More specifically, embodiments of the present disclosure propose a multi-host NIC that will enable sharing of the network resources between multiple compute nodes while still keeping the compute nodes as a stand-alone entity within the enclosure unit, thus enabling independent serviceability of each compute node.

A multi-host NIC card is proposed that includes, in addition to a network port, several external multi-host port connectors. In some embodiments, each of the multi-host port connectors (also referred to herein as multi-host ports) may enable connectivity and communication with the other compute nodes residing in the same enclosure as the multi-host NIC. One, some, or all of the compute nodes may further include an auxiliary card having a re-timer unit (e.g., a PCIe re-timer unit) enabling the routing of a PCIe bus out of the compute node to an external peripheral component interconnect cable (e.g., an External PCIe Bus connector).

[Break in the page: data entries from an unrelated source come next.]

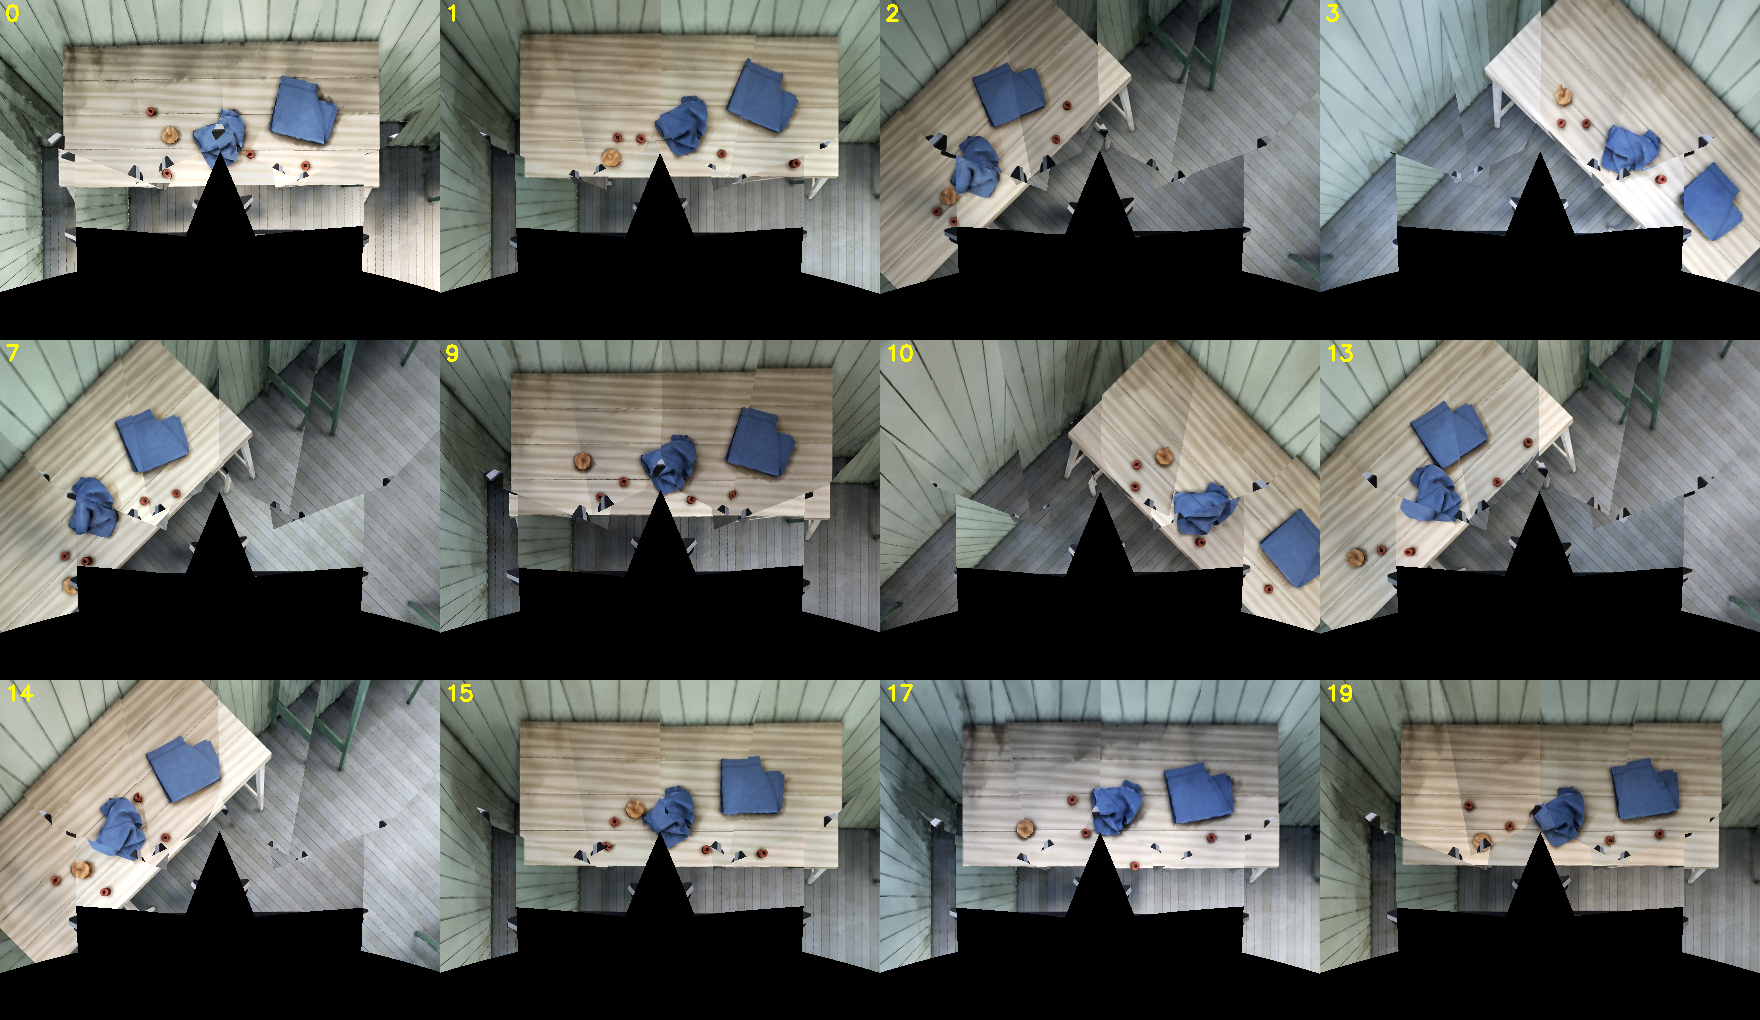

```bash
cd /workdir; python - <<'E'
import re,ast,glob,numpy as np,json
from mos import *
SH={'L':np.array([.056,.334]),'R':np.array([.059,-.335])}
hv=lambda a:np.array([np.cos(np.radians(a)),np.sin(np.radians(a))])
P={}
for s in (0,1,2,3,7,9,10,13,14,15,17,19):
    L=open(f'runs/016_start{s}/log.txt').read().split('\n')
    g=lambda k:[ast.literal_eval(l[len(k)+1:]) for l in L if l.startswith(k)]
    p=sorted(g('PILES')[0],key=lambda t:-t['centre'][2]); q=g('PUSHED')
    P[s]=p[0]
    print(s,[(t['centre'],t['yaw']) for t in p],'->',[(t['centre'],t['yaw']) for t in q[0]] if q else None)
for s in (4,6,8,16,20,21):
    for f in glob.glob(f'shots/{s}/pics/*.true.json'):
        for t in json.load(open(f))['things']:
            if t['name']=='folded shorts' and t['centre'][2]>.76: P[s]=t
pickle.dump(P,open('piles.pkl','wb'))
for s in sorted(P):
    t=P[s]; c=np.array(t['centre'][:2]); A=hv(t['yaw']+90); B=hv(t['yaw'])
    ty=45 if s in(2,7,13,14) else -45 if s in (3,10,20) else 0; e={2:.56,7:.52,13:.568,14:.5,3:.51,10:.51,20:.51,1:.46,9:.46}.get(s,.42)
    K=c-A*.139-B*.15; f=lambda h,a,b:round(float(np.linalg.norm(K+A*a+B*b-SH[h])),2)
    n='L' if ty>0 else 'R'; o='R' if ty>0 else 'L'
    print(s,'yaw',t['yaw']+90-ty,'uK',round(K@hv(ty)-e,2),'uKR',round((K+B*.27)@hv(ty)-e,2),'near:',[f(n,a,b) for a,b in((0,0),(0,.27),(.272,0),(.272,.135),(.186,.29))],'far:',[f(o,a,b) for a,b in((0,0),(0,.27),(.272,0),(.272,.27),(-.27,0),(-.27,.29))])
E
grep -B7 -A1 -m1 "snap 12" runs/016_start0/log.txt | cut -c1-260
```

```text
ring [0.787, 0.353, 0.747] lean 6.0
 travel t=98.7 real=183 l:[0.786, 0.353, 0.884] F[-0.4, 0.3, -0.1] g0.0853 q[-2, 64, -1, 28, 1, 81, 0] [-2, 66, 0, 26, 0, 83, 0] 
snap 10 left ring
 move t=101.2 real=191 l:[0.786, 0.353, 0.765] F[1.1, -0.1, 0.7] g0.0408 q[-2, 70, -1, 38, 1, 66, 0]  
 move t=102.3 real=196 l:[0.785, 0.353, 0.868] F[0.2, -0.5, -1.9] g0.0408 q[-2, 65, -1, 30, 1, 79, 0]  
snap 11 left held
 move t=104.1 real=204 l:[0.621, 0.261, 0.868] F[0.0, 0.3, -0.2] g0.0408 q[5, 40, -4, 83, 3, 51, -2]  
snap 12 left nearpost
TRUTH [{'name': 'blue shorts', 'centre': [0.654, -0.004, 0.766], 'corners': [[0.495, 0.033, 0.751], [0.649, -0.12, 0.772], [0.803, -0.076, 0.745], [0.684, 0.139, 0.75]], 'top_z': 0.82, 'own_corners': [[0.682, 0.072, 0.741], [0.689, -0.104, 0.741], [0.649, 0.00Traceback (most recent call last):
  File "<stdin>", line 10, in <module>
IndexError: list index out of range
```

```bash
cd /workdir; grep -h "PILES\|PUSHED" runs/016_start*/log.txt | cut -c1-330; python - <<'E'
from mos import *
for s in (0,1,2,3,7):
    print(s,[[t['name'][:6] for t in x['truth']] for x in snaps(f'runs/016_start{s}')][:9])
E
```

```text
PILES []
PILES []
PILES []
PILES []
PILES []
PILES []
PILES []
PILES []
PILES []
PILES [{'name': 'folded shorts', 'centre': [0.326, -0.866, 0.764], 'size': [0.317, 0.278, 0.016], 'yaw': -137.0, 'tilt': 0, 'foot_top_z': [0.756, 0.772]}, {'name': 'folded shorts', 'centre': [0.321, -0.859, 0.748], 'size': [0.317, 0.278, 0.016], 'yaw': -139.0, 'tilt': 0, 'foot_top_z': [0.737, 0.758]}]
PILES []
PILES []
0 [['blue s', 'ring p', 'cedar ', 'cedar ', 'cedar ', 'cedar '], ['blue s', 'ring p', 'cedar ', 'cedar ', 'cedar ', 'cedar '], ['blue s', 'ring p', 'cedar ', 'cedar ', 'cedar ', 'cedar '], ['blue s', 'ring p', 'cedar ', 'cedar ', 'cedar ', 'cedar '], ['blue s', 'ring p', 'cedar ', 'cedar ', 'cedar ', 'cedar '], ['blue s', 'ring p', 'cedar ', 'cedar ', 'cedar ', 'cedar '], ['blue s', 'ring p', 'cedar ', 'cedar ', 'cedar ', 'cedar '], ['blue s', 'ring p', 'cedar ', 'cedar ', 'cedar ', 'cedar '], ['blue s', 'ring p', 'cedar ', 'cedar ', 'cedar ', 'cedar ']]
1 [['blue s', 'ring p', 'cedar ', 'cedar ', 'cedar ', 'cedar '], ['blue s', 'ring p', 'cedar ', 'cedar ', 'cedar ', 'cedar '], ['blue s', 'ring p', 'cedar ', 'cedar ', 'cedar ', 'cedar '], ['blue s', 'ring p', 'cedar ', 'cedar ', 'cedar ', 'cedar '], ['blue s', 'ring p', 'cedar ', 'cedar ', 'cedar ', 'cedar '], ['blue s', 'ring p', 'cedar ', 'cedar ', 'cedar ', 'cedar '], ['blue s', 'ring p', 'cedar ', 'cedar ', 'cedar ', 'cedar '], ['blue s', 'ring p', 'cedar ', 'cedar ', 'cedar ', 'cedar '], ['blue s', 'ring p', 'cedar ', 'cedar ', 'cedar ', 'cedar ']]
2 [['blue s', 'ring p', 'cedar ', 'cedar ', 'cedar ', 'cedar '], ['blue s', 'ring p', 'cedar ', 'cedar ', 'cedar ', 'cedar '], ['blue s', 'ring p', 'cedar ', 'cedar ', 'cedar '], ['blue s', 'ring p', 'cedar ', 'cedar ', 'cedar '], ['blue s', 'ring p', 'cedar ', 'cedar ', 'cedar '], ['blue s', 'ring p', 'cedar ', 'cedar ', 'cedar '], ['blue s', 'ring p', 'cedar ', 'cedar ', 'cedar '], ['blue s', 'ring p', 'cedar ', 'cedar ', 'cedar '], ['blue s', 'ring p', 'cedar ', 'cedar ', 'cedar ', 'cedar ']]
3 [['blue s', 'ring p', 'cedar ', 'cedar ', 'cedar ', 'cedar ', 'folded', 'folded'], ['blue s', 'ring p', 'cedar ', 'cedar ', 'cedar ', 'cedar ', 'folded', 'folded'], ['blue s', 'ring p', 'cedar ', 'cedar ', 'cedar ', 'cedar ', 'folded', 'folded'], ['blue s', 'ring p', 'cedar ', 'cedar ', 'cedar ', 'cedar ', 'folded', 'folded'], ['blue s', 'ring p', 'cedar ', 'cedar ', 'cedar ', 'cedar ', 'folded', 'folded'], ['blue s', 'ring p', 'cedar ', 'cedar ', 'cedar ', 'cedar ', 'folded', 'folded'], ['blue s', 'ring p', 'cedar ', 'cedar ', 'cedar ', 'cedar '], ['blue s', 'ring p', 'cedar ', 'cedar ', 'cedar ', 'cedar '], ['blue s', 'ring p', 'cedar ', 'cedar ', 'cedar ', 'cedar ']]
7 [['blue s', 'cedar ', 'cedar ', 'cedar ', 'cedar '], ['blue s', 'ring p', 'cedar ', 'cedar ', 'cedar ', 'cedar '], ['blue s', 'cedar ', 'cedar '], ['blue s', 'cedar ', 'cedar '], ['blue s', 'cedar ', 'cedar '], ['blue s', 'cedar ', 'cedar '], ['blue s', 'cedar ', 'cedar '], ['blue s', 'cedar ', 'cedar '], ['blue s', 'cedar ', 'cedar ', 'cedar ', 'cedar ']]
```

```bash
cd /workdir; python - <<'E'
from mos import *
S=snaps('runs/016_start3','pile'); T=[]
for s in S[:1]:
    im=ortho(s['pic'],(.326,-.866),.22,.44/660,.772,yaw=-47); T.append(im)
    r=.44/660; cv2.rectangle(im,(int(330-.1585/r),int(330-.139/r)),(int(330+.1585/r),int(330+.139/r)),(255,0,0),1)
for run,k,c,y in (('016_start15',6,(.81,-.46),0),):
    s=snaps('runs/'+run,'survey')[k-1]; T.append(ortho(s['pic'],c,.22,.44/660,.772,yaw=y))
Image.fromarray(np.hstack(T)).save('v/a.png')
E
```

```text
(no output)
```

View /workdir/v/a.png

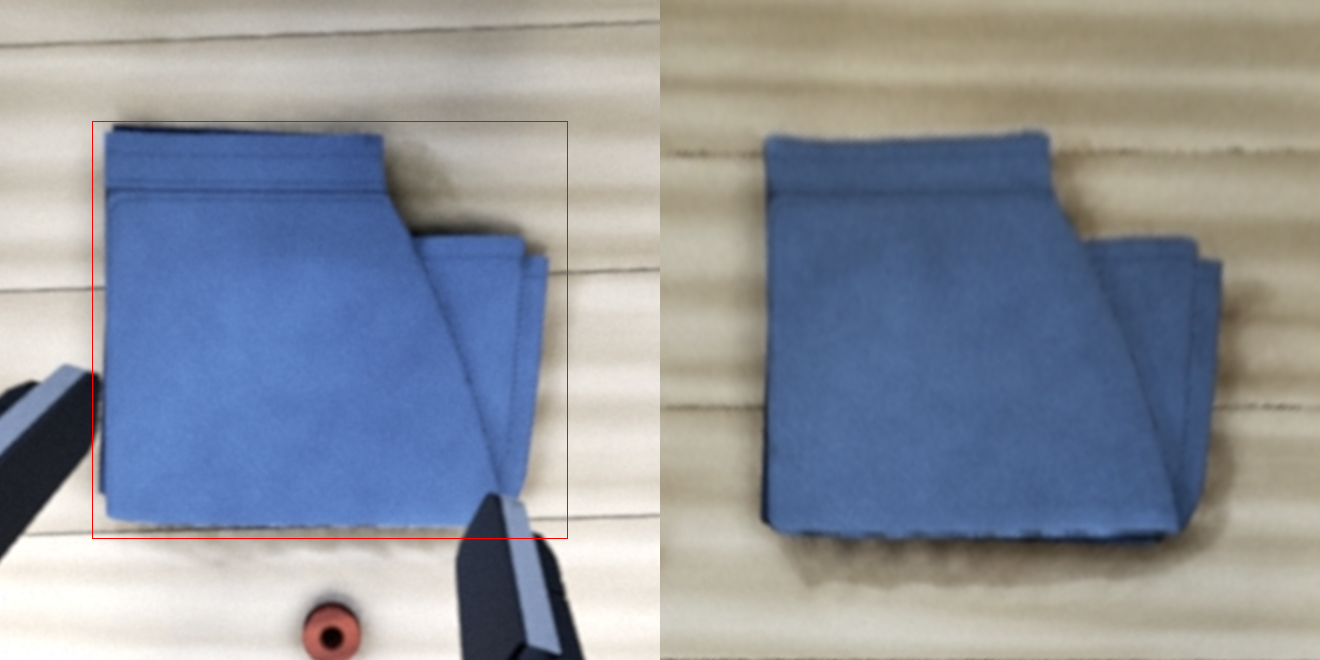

In some embodiments, each of the compute nodes may be provided with an auxiliary card, then each of the compute nodes can reside in a common server enclosure with the proposed multi-host NIC. The multi-host NIC may be configured as a networking tray or blade to fit the structure of the server enclosure. Peripheral component interconnect cables may then attach each of the auxiliary cards to the multi-host NIC, thereby enabling connectivity and communications between the compute nodes and multi-host NIC.

The multi-host NIC can then be connected to the TOR switch of a server rack. In some embodiments, all communications between the TOR switch and each of the compute nodes flows through the multi-host NIC. More specifically, all communications between the compute nodes and a broader communication network may flow through a single port of the TOR switch.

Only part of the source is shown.